CILLIZZA: If – we if we had that and they said, you know what? The federal bureaucracy is too big. It doesn't work. Well, everybody knows this. It's outdated. It's – it's not technologically brought. I think you would get 90 percent approve – people like yeah! Like, the whole limestone mine where they store the records – Elon Musk talked about this – my friend and colleague David Fahrenthold wrote – wrote about this in 2015 or 2016 when he was at The Washington Post. He’s at The New York Times now. Like, yes, anyone who reads that is like, wait. We’re keeping these paper files in a limestone mine underground in Pennsylvania? Like, that doesn't feel 2025. So, like, that to me is the issue.

VITTERT: It's all about Trump.

Instead, Cillizza, argued, even things like the limestone mine aren’t points of agreement because of “[t]he Democratic blind spot for Trump” that’s “cost them significantly” to the point they’re refusing to “say we screwed up” or truly “examine” why they lost.

As for the study on the sexual orientation of cancer patients, he said while he’s not exactly “ridiculing that,” if you consider “the priority set of the average person, that's not top five” and instead “am I putting food on the table” and hoping your car doesn’t break down.

Vittert closed with an astounding look at there being little difference in student test scores and skyrocketing levels of Department of Education spending (click “expand”):

VITTERT: I’ll get you one more and this is, I think, people are underestimating it. What's my kids education like? And you think about the Department of Education because this is where this is going, right? This is what Trump wants to ax next.

CILLIZZA: Yep.

VITTERT: This is what's coming. The Department of Education is responsible for a 1,200% increase in spending since it was created in 1980. But over that time, test scores have risen roughly two percent. The only constituency the Department of education has his teacher unions.

CILLIZZA: Yep.

VITTERT: And you know what? I will predict the Democrats are going to die on this hill as well.

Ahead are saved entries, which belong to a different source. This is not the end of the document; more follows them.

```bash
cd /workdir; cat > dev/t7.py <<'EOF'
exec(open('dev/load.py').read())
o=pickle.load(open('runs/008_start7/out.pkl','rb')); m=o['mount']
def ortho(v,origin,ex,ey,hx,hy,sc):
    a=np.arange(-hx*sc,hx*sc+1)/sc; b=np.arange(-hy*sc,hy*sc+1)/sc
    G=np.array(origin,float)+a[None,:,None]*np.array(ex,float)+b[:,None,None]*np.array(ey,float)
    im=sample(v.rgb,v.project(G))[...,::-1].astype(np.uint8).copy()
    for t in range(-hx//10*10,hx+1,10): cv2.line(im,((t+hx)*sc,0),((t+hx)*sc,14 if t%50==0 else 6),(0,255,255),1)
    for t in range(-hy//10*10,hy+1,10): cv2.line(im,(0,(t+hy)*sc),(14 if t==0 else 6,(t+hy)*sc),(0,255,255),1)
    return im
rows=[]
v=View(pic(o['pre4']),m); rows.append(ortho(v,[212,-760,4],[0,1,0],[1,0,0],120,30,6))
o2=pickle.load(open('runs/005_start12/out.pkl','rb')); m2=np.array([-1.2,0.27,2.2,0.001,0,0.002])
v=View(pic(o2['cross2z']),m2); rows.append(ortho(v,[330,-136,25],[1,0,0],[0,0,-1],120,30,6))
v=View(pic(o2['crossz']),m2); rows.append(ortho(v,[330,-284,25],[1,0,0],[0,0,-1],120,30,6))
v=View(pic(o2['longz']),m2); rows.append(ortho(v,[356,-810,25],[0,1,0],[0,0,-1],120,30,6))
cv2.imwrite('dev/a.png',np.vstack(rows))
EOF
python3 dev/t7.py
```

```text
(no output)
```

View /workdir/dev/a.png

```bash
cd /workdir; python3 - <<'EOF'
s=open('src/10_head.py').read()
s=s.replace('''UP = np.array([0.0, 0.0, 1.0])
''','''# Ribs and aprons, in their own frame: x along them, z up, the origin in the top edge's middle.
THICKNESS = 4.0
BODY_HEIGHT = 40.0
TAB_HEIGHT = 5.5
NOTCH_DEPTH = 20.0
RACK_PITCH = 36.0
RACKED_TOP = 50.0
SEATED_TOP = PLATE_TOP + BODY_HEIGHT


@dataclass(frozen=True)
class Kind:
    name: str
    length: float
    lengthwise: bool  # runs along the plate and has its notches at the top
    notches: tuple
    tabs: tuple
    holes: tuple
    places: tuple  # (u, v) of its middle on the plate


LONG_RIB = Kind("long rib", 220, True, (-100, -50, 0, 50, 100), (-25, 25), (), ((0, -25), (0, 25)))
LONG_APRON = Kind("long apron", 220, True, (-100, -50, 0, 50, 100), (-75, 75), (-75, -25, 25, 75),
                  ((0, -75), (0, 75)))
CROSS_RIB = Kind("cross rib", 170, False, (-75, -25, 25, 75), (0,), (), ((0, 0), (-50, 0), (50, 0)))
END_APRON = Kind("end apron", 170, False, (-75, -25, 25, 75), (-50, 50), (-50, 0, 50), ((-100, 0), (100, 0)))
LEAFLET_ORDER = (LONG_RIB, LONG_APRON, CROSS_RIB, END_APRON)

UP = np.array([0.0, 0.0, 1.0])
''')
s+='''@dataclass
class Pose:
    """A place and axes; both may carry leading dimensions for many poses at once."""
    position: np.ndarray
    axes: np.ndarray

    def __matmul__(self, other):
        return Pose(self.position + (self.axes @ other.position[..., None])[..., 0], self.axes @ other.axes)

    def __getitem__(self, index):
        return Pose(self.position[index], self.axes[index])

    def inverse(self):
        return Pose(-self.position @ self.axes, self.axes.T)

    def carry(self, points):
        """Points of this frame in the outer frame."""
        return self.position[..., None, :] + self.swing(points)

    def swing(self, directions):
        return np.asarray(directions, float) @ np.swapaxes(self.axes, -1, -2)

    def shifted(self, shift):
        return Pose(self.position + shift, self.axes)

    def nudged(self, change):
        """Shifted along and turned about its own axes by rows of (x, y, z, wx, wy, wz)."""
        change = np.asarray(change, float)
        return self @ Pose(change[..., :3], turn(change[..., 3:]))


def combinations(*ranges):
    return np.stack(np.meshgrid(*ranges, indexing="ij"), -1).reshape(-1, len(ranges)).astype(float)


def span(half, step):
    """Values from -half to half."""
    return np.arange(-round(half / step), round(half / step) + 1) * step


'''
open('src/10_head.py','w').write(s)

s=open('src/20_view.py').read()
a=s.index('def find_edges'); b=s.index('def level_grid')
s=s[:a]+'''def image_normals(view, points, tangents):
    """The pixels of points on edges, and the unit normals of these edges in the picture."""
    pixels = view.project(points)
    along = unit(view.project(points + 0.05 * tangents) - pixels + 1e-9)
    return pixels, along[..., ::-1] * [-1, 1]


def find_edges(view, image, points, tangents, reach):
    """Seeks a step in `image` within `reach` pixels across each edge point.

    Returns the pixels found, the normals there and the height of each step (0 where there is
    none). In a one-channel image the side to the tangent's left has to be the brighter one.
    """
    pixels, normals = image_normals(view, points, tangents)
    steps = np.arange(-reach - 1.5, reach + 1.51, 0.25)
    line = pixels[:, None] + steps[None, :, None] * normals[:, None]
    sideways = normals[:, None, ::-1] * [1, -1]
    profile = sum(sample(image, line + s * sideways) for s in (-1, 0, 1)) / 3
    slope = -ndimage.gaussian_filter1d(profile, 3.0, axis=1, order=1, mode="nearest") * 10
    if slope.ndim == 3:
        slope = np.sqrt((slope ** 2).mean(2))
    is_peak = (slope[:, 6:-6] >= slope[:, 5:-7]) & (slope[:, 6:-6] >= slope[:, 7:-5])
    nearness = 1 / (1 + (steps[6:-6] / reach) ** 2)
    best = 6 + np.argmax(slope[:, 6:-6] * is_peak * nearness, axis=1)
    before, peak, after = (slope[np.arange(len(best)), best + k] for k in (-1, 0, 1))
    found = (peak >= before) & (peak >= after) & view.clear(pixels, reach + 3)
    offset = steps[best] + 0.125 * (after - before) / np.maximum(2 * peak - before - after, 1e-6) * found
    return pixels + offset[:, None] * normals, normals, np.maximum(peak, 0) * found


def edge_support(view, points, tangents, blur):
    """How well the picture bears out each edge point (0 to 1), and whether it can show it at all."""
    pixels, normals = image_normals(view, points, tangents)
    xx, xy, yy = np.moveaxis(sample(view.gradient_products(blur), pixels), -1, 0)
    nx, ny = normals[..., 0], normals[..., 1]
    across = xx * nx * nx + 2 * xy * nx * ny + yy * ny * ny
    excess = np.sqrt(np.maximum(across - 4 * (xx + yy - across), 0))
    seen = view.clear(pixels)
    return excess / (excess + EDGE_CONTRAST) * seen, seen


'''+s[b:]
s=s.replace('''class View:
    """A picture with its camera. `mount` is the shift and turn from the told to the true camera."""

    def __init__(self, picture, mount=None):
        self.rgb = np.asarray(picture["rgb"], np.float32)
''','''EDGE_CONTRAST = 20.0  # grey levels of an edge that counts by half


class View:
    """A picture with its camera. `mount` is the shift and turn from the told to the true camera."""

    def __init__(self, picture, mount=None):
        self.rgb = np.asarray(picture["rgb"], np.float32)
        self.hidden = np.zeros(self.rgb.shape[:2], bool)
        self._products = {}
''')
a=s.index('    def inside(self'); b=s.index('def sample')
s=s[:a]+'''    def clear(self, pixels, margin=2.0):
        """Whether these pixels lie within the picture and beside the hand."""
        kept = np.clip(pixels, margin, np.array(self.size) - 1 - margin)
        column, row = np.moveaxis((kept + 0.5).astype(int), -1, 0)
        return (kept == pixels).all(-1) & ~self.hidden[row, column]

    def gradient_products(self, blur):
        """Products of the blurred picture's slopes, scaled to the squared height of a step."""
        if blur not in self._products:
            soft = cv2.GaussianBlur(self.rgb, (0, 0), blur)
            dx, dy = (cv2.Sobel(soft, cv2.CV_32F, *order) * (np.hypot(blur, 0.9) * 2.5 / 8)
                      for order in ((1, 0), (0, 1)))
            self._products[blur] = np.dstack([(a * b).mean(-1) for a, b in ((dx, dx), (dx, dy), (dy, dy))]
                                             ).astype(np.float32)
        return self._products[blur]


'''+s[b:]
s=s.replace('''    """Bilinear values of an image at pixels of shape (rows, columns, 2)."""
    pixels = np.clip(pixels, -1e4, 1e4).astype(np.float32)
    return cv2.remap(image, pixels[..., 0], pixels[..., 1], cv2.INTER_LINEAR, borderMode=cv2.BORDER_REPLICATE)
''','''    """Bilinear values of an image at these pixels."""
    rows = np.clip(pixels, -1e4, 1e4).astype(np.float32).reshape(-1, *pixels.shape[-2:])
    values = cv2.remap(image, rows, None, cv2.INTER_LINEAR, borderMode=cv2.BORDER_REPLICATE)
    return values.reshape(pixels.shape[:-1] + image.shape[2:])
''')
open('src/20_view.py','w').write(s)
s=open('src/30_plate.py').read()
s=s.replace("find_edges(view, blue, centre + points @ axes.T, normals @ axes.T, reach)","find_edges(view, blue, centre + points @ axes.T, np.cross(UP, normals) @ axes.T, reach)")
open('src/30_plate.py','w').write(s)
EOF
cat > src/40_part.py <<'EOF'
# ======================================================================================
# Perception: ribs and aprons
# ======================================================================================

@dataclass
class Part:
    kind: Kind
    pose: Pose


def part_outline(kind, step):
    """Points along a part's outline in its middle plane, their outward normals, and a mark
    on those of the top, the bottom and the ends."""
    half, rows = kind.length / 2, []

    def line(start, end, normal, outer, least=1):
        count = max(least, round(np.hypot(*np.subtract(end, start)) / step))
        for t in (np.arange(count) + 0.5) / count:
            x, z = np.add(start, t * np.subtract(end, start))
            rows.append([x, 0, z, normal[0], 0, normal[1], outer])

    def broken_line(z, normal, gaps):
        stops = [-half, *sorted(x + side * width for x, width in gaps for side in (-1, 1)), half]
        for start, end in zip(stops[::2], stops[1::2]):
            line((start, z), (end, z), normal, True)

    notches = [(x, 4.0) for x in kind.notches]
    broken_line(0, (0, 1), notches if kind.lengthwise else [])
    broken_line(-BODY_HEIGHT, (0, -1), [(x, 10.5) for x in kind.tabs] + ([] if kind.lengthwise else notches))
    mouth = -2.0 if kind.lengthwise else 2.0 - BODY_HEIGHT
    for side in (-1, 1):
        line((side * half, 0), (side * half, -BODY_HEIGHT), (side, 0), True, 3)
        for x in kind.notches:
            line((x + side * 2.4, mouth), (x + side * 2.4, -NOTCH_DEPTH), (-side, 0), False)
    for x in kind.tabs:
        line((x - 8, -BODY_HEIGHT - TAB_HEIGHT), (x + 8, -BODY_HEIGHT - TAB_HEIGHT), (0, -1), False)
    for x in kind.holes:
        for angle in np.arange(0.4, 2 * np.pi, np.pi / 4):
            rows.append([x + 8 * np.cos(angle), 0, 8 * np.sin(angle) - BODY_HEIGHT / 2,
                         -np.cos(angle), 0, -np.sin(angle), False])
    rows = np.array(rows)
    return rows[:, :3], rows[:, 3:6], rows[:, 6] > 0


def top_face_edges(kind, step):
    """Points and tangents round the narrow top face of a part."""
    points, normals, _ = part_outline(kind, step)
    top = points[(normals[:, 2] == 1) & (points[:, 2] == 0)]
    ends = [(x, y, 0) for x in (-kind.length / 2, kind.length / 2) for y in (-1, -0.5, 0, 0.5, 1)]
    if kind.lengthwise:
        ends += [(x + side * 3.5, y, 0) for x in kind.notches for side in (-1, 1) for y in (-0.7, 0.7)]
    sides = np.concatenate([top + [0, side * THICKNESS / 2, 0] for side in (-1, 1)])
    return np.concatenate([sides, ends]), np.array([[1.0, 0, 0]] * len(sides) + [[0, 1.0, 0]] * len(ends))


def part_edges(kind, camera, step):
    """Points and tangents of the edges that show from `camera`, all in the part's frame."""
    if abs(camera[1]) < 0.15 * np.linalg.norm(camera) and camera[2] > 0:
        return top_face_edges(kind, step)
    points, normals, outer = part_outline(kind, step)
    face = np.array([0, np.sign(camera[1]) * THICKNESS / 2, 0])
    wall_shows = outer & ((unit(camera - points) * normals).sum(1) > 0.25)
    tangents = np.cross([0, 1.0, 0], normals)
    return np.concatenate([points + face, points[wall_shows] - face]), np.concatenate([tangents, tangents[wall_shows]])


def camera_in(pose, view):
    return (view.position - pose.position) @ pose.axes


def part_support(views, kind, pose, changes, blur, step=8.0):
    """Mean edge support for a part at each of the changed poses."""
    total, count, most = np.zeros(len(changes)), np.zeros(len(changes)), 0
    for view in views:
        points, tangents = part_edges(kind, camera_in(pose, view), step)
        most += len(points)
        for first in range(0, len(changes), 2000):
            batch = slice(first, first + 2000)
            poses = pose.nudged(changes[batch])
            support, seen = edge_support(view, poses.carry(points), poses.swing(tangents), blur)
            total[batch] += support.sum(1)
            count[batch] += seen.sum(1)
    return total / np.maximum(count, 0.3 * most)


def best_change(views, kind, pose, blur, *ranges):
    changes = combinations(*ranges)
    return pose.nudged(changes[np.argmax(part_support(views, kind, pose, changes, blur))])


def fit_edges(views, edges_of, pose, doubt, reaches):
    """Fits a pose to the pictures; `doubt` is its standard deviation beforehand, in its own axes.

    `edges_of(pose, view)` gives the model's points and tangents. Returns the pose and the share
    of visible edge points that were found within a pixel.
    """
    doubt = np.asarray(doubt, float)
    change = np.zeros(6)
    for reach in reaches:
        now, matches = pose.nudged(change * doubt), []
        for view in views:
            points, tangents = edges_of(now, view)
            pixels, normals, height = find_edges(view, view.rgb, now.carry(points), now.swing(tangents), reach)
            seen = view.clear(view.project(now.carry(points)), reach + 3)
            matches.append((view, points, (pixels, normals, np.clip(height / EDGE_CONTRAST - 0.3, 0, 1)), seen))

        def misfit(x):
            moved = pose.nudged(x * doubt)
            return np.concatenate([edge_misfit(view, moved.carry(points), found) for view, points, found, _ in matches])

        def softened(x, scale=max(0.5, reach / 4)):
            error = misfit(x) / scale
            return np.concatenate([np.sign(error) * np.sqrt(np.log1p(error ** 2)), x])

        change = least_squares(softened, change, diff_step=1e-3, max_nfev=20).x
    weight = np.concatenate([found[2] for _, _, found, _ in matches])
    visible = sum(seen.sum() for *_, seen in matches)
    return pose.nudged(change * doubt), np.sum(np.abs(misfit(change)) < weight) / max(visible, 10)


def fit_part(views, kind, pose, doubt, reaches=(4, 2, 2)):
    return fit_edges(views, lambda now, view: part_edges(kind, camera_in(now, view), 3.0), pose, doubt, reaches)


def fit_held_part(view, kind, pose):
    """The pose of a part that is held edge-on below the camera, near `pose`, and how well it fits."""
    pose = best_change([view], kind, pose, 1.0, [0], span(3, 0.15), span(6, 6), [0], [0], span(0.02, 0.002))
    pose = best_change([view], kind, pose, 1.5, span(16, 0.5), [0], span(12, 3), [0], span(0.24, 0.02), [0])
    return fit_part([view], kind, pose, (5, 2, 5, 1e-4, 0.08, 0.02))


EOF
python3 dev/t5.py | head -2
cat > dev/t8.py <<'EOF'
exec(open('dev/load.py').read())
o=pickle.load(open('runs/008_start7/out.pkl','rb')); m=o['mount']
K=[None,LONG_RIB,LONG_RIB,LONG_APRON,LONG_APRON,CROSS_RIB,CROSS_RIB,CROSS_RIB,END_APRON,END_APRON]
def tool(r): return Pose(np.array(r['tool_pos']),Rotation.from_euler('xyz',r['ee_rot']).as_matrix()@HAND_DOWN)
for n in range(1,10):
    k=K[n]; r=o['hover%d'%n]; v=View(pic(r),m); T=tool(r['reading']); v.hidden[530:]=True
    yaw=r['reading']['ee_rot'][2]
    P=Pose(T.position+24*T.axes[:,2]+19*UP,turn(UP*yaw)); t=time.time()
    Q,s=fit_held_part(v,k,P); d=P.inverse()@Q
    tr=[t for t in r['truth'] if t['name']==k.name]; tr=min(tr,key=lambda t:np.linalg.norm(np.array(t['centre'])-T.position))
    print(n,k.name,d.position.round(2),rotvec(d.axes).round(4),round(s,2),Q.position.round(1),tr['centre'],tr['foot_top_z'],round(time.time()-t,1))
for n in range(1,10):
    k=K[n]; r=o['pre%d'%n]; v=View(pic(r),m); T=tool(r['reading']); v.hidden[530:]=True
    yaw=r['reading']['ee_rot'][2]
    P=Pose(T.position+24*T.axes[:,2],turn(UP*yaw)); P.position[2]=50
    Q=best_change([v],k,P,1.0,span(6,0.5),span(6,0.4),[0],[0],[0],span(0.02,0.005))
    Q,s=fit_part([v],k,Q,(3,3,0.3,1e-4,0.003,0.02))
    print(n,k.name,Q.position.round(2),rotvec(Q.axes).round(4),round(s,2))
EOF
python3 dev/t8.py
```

CILLIZZA: I just – at some point, I say this about my own work. The numbers are the numbers. You can say like much better than this person or that person. But if that person has 180,000 subscribers and you have eight subscribers, the numbers are numbers at some point, right? You are what your record says you are. And I think when you say 1,200-point increase in spending, it's just like the health thing we talked about with RFK Jr. I think RFK Jr., candidly, has got a lot of beliefs where I’m like ehhhhhhh! But when he says things like we spend the most per capita on health in this country and health is our – our overall health is drastically decreasing, as a reasonable human, I am like, yes, that does not make sense. We got to stop throwing bad money – good money after bad, figure out what can we do better and again, I say this all time. Donald Trump was not – he did not say elect me and I will – I will do basically the same stuff. No, he said elect me and I'm going to shake it up. Now –

VITTERT: Well, I was going to say – no, he didn’t say I’m going to shake it up. I am going to take a sledgehammer –

CILLIZZA: Yes.

VITTERT: – and then I'm gonna burn whatever is left –

CILLIZZA: So, he’s taking a sledgehammer –

VITTERT: – and that’s what he’s doing.

CILLIZZA: – to it and people are like, huhhh? And I’m always like you can be unhappy with it. That’s your right. You disagree with some of the things do. And, frankly, I disagree with some of the things he’s doing, but you can't be surprised because he’s saying what he’s doing.